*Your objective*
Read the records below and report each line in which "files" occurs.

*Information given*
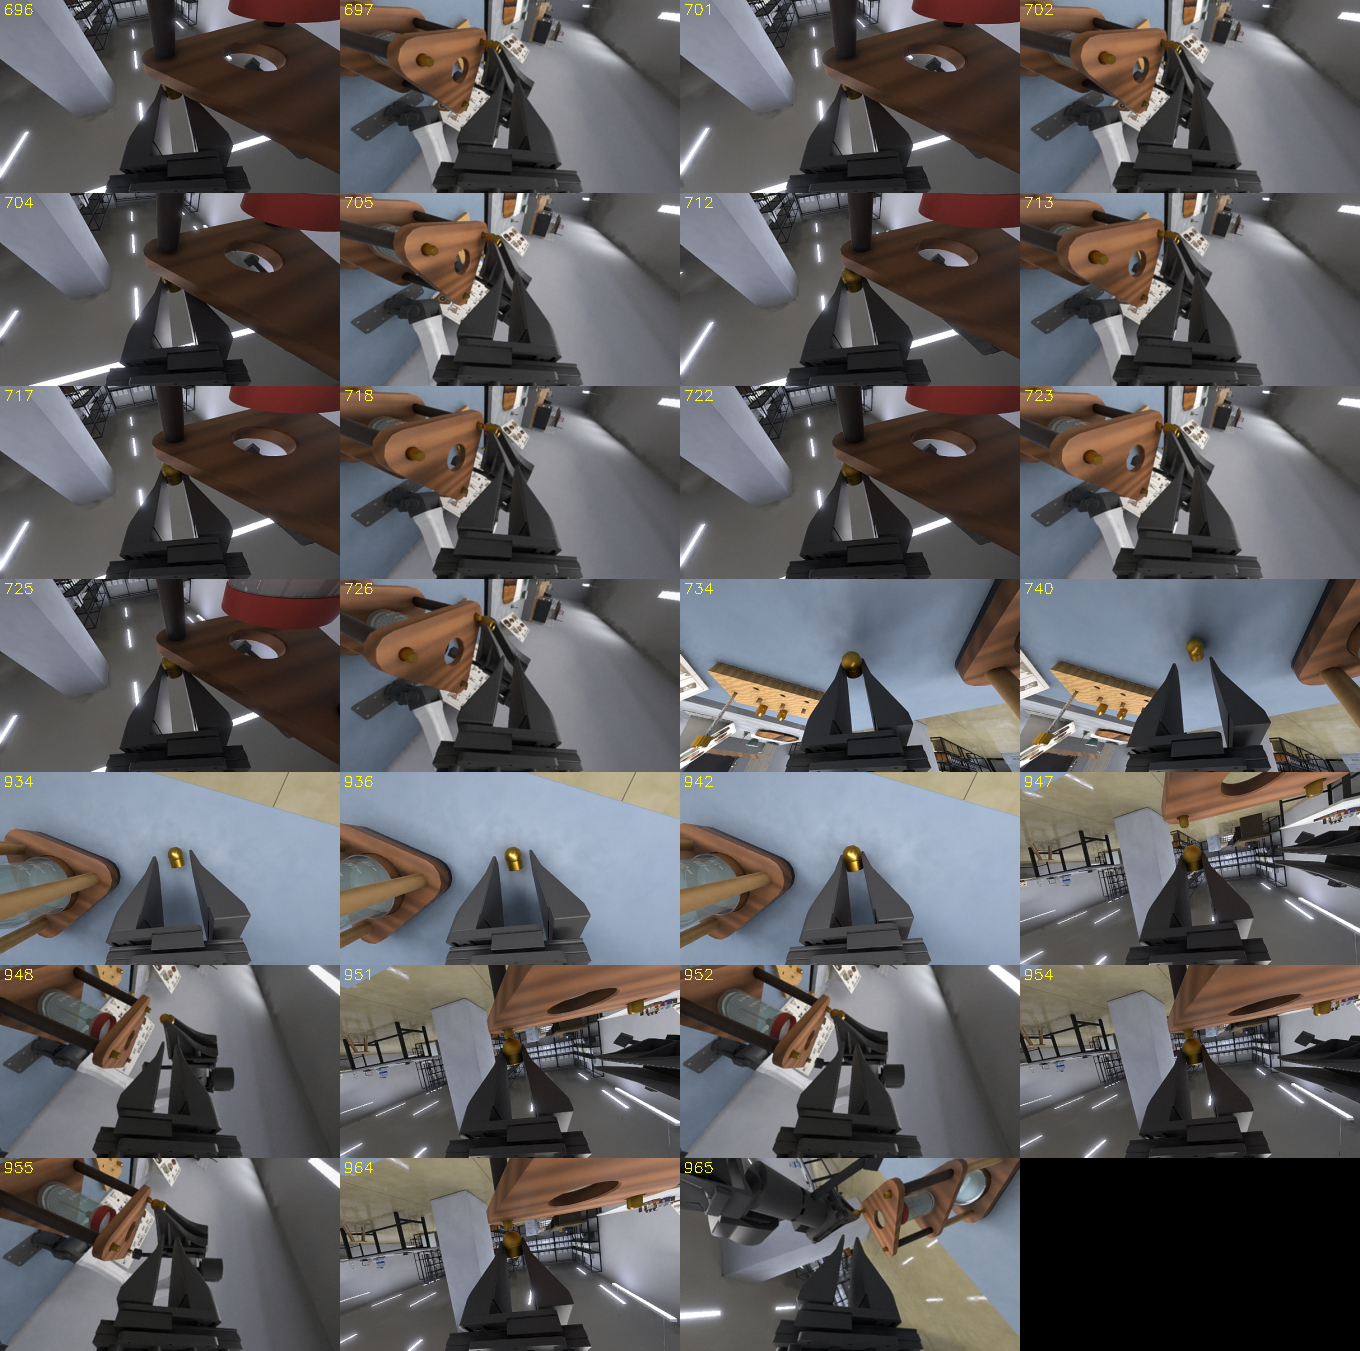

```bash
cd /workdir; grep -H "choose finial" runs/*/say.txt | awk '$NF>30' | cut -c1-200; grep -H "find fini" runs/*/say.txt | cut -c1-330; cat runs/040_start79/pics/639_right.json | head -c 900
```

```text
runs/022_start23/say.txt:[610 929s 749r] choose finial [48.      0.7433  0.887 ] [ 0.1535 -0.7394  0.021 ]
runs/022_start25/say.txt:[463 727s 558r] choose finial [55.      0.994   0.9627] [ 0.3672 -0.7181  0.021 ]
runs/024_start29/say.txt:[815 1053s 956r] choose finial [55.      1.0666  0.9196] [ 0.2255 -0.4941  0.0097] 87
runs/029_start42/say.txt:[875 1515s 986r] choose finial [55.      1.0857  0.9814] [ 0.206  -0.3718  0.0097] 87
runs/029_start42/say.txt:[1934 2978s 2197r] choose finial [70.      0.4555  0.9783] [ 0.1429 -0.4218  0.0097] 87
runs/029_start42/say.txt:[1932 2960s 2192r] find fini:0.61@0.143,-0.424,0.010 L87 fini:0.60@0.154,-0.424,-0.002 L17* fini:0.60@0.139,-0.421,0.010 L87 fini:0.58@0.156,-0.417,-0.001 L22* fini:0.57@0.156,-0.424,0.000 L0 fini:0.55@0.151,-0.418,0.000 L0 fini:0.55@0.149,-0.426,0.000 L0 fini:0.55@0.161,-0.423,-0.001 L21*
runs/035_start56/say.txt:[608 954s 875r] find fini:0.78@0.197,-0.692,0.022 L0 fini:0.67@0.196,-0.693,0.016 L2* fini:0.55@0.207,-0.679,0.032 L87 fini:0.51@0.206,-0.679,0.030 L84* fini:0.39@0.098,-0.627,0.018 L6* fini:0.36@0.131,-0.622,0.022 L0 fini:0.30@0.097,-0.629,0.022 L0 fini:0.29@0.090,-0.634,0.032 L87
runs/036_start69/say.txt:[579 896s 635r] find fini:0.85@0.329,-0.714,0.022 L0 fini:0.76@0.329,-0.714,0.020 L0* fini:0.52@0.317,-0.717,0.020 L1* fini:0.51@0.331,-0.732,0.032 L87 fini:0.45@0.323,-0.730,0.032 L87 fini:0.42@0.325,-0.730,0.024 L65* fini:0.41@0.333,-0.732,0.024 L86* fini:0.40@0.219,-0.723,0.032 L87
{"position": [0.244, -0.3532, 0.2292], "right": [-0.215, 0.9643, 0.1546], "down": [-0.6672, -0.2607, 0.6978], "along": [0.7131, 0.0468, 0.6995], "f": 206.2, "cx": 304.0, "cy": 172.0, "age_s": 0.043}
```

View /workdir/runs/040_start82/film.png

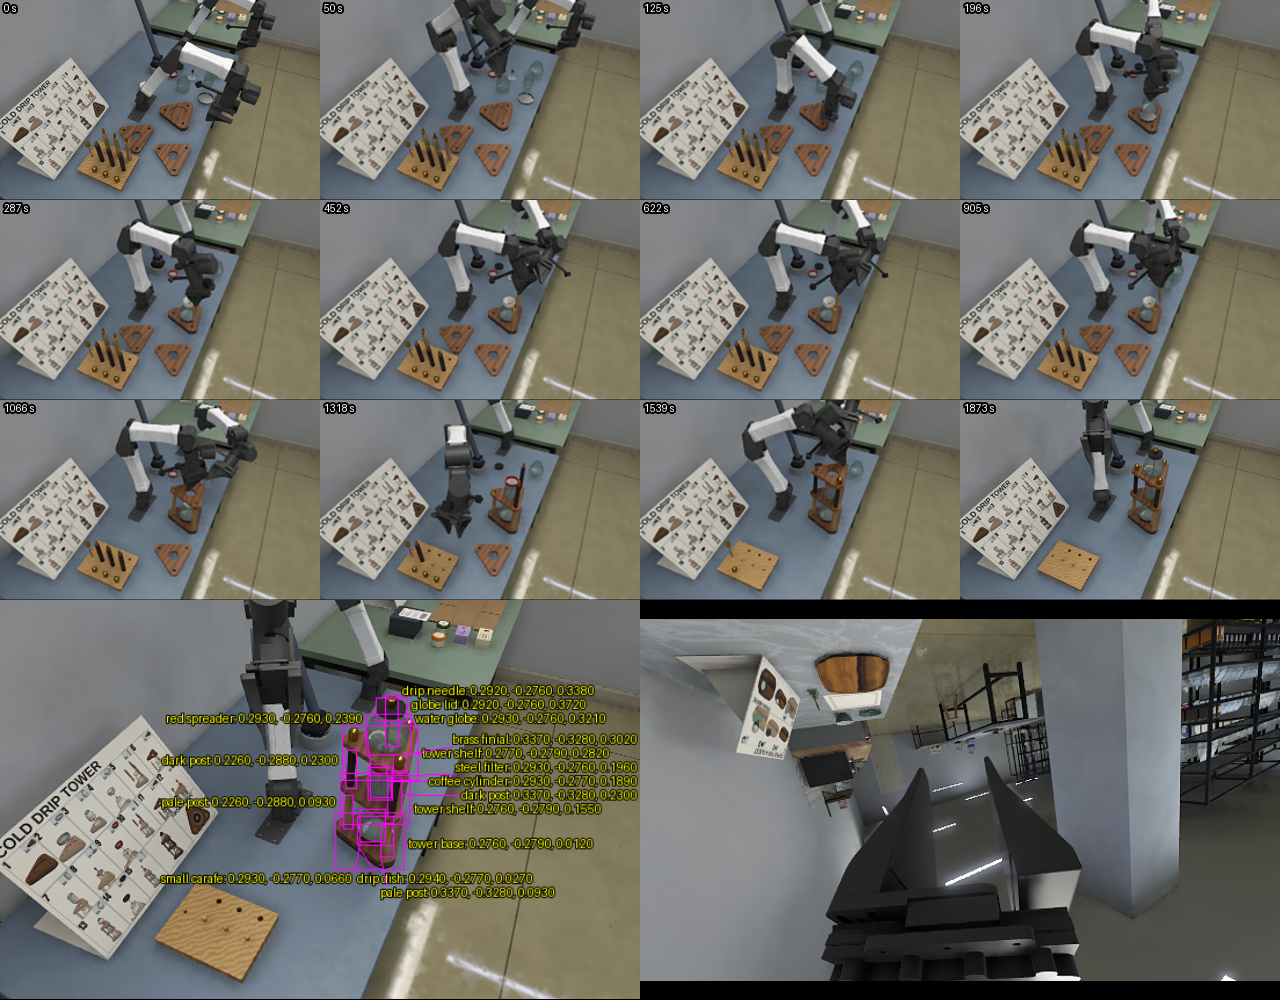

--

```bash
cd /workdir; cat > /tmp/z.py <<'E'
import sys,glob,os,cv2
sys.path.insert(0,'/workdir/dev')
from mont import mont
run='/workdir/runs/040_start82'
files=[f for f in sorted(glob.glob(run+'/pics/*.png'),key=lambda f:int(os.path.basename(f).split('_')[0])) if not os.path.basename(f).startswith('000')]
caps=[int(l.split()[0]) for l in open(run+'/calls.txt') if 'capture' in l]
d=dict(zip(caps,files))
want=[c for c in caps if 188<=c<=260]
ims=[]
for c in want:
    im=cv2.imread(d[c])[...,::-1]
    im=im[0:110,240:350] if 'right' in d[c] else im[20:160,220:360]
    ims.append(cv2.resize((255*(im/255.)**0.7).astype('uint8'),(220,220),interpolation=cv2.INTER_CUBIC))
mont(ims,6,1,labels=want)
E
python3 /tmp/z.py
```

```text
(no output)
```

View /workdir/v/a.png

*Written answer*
files=[f for f in sorted(glob.glob(run+'/pics/*.png'),key=lambda f:int(os.path.basename(f).split('_')[0])) if not os.path.basename(f).startswith('000')]
d=dict(zip(caps,files))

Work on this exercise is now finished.